The Blue Jays weren’t involved in the first major free agent signing of the offseason, but it may very well impact the market, and their plans.
There have been a handful of smaller moves that came before it, but the first semi-major domino of the free agent market fell on Monday when the news broke that Eduardo Rodriguez is joining the Detroit Tigers. There were plenty of reports that the Tigers planned to spend some significant money to get better, and they proved that very early by bringing in the long-time Boston Red Sox left-hander. Reports indicate that E-Rod’s next contract is worth 77 million over five years, but also includes an opt-out after the second season that could prove to be very valuable to the 28 year old.
According to Jon Morosi the Blue Jays were among the teams interested in Rodriguez, but it’s very hard to say just how serious things had gotten at this point. As I’ve talked about recently, the Blue Jays are known for being thorough and checking in on as many different options as they can as they evaluate the market, and it’s possible that’s what they were doing with Rodriguez. It’s also likely that they were making some back-up plans in the event that Robbie Ray signs elsewhere, as they’ll need to fill that hole in the rotation one way or another.

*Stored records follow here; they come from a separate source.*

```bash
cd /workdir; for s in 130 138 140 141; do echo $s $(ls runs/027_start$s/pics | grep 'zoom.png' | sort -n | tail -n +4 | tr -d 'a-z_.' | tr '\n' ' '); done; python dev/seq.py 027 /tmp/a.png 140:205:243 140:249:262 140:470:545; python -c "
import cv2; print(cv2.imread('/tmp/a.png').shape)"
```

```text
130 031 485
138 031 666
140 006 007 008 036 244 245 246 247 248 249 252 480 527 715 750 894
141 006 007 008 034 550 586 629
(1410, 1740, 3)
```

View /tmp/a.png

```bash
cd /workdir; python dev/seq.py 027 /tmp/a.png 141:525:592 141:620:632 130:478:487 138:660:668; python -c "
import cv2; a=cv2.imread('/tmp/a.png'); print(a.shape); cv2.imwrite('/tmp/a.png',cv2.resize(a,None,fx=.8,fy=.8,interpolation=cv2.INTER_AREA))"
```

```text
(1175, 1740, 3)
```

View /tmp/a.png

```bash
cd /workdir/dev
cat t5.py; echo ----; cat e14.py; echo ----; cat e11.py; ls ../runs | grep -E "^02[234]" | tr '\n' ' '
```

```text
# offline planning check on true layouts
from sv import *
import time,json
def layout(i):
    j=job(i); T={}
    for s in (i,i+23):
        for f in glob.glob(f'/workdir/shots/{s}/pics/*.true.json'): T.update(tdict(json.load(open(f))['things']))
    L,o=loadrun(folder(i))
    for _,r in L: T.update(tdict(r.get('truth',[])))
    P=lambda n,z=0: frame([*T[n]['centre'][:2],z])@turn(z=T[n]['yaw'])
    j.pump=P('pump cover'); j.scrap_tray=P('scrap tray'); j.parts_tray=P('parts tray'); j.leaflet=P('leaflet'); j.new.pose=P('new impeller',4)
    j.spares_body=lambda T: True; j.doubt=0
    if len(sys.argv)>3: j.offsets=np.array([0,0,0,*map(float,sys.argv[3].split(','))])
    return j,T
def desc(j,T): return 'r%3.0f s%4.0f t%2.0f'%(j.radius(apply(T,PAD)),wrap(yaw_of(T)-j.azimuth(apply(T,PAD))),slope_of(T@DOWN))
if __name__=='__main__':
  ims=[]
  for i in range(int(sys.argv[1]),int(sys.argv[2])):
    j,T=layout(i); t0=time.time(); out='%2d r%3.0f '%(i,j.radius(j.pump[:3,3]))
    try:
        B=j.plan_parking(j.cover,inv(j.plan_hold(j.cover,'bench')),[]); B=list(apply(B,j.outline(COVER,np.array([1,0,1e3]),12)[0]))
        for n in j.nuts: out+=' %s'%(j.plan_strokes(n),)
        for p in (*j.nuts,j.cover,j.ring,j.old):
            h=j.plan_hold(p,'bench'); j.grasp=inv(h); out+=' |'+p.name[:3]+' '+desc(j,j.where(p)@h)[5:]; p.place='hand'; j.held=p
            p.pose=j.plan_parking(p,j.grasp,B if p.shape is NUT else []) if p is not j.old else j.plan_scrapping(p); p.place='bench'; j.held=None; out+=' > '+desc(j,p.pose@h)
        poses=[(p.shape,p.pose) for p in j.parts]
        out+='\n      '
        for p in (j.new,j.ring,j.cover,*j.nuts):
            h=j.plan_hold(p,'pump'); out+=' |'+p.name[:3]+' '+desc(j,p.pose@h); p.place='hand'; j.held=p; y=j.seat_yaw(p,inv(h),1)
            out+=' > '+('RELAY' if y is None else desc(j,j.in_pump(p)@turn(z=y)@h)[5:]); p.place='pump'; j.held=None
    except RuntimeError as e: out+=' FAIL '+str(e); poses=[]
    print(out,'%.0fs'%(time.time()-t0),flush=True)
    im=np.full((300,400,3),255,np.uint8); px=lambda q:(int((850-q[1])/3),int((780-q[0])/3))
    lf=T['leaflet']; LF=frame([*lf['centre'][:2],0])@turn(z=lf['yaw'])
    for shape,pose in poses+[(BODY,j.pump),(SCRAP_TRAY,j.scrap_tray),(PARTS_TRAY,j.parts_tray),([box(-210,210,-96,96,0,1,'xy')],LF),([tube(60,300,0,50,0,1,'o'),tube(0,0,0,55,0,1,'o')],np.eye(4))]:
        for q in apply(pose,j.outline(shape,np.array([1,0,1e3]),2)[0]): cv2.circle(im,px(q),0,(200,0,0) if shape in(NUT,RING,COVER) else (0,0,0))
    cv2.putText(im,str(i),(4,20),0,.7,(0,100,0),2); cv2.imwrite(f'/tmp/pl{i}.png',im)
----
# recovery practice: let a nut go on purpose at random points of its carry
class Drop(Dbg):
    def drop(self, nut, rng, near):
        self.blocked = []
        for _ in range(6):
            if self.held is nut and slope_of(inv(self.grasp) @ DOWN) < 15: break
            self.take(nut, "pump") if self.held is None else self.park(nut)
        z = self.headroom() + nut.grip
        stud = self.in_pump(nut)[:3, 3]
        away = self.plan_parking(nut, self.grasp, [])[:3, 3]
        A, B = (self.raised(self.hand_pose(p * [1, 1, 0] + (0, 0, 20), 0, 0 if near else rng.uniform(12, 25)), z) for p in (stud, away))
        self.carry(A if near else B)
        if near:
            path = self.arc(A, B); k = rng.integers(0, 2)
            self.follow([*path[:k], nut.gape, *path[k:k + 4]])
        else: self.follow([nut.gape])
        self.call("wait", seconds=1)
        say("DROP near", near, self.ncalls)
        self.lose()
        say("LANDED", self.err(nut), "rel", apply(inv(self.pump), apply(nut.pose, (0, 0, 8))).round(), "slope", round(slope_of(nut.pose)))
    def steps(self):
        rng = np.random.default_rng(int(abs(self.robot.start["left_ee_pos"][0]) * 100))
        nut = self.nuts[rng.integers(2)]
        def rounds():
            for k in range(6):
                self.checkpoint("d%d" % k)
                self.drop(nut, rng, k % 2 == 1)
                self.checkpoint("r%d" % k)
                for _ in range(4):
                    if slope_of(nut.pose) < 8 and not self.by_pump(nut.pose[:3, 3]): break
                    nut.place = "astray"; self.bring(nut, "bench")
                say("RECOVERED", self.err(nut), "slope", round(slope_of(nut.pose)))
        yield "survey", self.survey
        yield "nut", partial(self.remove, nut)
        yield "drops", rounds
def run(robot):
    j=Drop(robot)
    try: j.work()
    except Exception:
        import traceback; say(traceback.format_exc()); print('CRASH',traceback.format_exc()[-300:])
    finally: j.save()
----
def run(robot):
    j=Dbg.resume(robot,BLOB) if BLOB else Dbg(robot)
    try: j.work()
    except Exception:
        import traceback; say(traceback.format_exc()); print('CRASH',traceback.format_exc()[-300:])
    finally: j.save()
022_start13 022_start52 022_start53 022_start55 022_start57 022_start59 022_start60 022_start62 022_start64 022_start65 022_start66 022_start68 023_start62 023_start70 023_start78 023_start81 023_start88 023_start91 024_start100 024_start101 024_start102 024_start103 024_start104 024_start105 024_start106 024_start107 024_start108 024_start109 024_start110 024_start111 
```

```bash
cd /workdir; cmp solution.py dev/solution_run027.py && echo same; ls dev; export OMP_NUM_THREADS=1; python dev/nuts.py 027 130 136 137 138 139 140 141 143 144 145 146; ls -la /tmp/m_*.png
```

I’m honestly not reading a whole lot into the Blue Jays being connected to Rodriguez, but I do think there is something we can learn from his new contract in Detroit. In a small way, it might help them figure out what kind of value that Ray will receive with his next deal, and even more so with Steven Matz if they’re interested in a reunion there.
I wouldn’t say that E-Rod is a great comparison for either of the Blue Jays free agent starters, but I would argue that he serves as a pretty good middle ground of sorts. Some peripheral stats would say that E-Rod is just as valuable as Ray, especially looking ahead, but I still think that the likely AL Cy Young winner is a cut above. That’s especially the case because Rodriguez missed the 2020 season due to a heart issue related to his illness with Covid-19. It appears that the issue is in the rearview mirror for the 28 year old, but I’m willing to bet that it still factored into his free agency at least a little bit.
In some circles folks will tell you that the Tigers got a bit of a bargain by signing Rodriguez to a contract with an AAV of 15.5 million, but it’s not quite that simple. In my mind, Rodriguez was wise to get the best of both worlds, as he’ll secure a pretty hefty contract even if he struggles with his health over the next couple of seasons. On the other hand, if things go well and he pitches the way he did in 2019 when he finished 6th in AL Cy Young award voting, he can still opt out as a 30 year old and seek an even bigger contract.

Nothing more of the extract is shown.